Geräte, die sich an eine wachsende Familie anpassen

Seit der schwierigen Zeit während der Pandemie hat sich viel verändert, und zwar in mehr als einer Hinsicht. Erik und seine Frau haben jetzt eine 16 Monate alte Tochter. Seine Frau ist während ihrer Schwangerschaft auf den Withings-Zug aufgesprungen und nutzte den Schwangerschaftsmodus der Smart-Waage. Nach der Geburt ihrer Tochter wechselte sie dann zum Baby-Modus. Nun kann die ganze Familie die Waage nutzen.

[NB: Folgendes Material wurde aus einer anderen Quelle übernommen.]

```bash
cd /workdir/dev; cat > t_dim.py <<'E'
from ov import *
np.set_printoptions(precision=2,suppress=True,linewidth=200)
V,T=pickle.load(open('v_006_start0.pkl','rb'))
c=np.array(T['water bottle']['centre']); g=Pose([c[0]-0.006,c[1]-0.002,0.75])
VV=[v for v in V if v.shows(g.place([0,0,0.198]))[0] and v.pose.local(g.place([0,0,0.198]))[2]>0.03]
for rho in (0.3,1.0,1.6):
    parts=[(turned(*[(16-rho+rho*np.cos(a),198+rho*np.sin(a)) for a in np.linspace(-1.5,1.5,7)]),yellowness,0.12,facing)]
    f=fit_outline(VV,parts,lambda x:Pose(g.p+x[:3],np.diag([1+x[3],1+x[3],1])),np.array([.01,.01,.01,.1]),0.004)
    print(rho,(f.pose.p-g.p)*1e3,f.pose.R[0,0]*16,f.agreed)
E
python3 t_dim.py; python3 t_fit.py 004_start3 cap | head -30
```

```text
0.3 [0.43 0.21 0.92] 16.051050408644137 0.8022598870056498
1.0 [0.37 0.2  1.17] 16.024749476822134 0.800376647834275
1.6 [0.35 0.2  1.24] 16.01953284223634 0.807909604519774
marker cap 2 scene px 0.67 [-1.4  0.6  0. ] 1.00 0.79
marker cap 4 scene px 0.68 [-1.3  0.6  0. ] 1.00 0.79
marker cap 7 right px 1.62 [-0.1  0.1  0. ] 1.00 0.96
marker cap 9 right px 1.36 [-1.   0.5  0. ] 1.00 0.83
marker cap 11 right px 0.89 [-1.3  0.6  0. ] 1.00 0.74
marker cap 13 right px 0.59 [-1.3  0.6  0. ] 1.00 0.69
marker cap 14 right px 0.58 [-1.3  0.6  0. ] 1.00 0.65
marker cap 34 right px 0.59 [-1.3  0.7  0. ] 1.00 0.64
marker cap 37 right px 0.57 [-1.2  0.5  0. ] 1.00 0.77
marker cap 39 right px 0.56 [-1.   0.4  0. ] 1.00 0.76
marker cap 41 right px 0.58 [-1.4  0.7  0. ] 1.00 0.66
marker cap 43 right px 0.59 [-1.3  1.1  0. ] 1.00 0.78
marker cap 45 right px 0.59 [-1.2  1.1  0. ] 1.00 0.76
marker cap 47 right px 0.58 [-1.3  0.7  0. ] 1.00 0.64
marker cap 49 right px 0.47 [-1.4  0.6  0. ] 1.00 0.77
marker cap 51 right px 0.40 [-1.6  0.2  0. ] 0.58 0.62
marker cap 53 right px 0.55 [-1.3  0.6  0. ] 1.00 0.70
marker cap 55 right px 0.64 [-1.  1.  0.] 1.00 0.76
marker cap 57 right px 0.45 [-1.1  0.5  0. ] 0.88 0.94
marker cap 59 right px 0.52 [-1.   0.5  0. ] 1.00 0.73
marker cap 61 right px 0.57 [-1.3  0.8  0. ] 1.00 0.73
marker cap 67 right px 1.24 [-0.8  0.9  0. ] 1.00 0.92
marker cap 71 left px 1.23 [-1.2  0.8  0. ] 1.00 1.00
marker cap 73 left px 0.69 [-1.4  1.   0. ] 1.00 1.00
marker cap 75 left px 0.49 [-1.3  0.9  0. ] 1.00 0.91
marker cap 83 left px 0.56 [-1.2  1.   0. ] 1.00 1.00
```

Der nächste Schritt in der häuslichen Gesundheitsüberwachung

Erik findet immer neue Wege, um aktiv zu bleiben. So nimmt er jetzt Schlittschuhunterricht, um seine Eishockeyfähigkeiten zu verbessern, und freut sich darauf, seine ScanWatch während der bevorstehenden Leichtathletiksaison mit seinen Highschool-Schüler*innen zu nutzen. Wir fragten ihn, was er sich als Nächstes von Withings wünschen würde, und er verwies auf das neue Gerät für die häusliche Gesundheitsüberwachung/Telemedizin, das er auf dem CES-Stand bei Withings gesehen hatte. „Was mich an BeamO begeistert, ist, dass man mit BeamO sagen kann: ‚Hier sind alle Informationen‘, und das geht einfach viel schneller, als persönlich zum Arzt zu gehen. Ich werde mir BeamO auf jeden Fall zulegen, wenn es auf den Markt kommt. Darauf habe ich ein Auge geworfen.“

Zu sehen, wie Erik Withings nahtlos in sein Leben integriert hat – von seiner persönlichen Gesundheit bis hin zu seiner Arbeit und seiner Familie – hat unsere Vision zum Leben erweckt. Sein Engagement für Bildung und Wohlbefinden inspiriert uns, unserer Mission treu zu bleiben, einfach zu bedienende, intelligente Lösungen zu entwickeln, die das Leben sinnvoll unterstützen.